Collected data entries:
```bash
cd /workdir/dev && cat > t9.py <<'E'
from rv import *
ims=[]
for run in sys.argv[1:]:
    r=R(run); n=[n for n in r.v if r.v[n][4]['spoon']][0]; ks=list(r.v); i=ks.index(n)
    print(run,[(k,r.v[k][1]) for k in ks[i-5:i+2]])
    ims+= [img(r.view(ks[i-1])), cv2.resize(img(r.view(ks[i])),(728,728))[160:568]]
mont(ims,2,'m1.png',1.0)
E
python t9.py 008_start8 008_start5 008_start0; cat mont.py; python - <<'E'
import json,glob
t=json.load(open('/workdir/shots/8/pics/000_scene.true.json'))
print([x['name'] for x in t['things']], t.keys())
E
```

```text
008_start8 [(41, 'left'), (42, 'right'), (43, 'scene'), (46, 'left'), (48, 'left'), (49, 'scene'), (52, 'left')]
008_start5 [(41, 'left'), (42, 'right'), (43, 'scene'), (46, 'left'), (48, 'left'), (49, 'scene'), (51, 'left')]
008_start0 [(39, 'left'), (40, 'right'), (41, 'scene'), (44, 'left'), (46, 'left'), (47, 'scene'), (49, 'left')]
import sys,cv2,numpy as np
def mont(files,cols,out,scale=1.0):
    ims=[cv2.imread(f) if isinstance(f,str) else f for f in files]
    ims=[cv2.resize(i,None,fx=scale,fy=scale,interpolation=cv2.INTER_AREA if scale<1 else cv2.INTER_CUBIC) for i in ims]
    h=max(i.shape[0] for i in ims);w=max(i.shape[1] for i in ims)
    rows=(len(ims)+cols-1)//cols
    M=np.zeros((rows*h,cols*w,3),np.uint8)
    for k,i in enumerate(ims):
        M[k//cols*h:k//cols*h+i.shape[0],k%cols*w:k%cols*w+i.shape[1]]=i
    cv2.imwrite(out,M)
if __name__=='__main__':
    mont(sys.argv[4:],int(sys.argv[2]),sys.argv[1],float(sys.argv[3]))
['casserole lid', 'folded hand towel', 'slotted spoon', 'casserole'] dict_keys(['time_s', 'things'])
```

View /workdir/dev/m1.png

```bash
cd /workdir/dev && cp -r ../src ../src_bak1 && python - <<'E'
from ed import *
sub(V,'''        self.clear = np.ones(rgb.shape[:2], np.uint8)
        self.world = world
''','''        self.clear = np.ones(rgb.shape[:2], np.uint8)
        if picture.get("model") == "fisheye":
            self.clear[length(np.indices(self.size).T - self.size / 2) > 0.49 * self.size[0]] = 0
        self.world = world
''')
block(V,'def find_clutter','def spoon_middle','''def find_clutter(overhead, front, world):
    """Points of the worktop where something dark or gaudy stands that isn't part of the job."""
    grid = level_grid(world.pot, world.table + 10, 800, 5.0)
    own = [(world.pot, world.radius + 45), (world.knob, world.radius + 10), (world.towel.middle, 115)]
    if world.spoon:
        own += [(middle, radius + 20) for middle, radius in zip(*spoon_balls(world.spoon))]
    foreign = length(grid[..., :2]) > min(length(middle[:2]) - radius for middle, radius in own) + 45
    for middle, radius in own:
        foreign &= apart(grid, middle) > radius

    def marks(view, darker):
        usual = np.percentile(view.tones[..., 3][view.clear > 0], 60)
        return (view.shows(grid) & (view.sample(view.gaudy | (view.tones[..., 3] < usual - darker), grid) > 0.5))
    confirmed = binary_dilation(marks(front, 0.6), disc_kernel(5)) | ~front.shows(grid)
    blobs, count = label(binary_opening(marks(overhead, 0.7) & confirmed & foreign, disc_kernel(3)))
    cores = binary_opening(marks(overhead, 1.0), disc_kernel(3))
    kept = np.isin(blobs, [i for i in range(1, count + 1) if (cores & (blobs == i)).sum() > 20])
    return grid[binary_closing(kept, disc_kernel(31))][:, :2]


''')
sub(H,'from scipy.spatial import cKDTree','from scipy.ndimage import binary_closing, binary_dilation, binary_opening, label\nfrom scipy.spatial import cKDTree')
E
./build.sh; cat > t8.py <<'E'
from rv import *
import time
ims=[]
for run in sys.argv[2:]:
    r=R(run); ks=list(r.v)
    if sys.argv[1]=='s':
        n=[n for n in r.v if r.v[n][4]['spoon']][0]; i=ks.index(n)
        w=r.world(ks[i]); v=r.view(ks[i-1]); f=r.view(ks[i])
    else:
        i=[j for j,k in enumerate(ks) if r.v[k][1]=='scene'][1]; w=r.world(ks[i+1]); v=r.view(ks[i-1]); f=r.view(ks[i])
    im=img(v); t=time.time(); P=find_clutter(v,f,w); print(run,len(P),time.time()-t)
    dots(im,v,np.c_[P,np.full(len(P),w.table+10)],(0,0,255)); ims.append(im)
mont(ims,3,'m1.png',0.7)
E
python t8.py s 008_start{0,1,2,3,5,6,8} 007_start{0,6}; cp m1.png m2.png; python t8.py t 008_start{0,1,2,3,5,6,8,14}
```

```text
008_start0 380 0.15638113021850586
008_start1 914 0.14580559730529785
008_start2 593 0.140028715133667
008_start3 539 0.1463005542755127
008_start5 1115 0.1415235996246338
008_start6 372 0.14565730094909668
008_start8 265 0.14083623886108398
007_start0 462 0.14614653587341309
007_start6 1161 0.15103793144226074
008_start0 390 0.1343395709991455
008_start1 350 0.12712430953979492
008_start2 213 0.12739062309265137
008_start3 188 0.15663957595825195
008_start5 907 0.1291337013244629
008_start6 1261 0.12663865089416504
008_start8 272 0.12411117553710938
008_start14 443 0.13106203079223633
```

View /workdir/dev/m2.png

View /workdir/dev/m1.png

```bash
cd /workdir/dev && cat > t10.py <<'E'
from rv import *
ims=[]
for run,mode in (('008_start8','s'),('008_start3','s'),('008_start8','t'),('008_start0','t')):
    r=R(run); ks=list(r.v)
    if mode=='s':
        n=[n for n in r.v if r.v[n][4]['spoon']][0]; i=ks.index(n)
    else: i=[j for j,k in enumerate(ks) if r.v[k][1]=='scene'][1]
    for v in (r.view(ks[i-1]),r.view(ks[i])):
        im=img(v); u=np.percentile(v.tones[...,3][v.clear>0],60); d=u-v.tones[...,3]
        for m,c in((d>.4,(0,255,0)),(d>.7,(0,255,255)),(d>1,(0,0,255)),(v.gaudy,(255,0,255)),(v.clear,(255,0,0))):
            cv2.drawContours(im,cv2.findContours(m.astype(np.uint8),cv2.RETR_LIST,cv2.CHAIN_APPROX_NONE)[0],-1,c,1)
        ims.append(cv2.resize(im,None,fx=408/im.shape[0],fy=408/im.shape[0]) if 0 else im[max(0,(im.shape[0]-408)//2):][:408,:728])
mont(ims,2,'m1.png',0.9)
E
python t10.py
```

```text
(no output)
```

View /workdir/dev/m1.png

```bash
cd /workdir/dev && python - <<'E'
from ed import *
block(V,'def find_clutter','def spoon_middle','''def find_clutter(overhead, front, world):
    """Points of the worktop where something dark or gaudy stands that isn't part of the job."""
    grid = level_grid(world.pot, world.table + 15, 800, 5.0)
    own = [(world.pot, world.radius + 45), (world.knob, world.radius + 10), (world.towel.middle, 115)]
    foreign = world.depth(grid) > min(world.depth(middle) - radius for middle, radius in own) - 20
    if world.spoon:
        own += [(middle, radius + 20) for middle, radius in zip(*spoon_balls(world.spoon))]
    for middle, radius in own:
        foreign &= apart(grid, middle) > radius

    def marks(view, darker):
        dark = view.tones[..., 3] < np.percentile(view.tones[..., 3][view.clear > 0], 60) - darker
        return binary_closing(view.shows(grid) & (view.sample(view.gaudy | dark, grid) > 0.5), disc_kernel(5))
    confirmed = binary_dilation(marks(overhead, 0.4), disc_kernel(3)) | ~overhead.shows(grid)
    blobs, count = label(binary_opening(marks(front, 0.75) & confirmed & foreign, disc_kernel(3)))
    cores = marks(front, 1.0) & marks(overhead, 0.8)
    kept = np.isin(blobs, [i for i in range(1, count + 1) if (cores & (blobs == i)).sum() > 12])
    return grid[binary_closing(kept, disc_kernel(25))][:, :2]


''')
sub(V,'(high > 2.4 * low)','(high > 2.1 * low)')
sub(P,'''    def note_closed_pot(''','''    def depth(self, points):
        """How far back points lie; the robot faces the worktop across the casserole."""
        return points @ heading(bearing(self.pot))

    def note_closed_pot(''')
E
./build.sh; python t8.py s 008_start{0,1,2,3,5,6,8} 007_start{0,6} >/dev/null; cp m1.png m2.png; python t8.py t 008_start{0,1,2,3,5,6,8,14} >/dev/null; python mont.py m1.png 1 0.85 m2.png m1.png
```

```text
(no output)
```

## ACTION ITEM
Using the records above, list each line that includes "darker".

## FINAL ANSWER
    def marks(view, darker):
        return (view.shows(grid) & (view.sample(view.gaudy | (view.tones[..., 3] < usual - darker), grid) > 0.5))
    def marks(view, darker):
        dark = view.tones[..., 3] < np.percentile(view.tones[..., 3][view.clear > 0], 60) - darker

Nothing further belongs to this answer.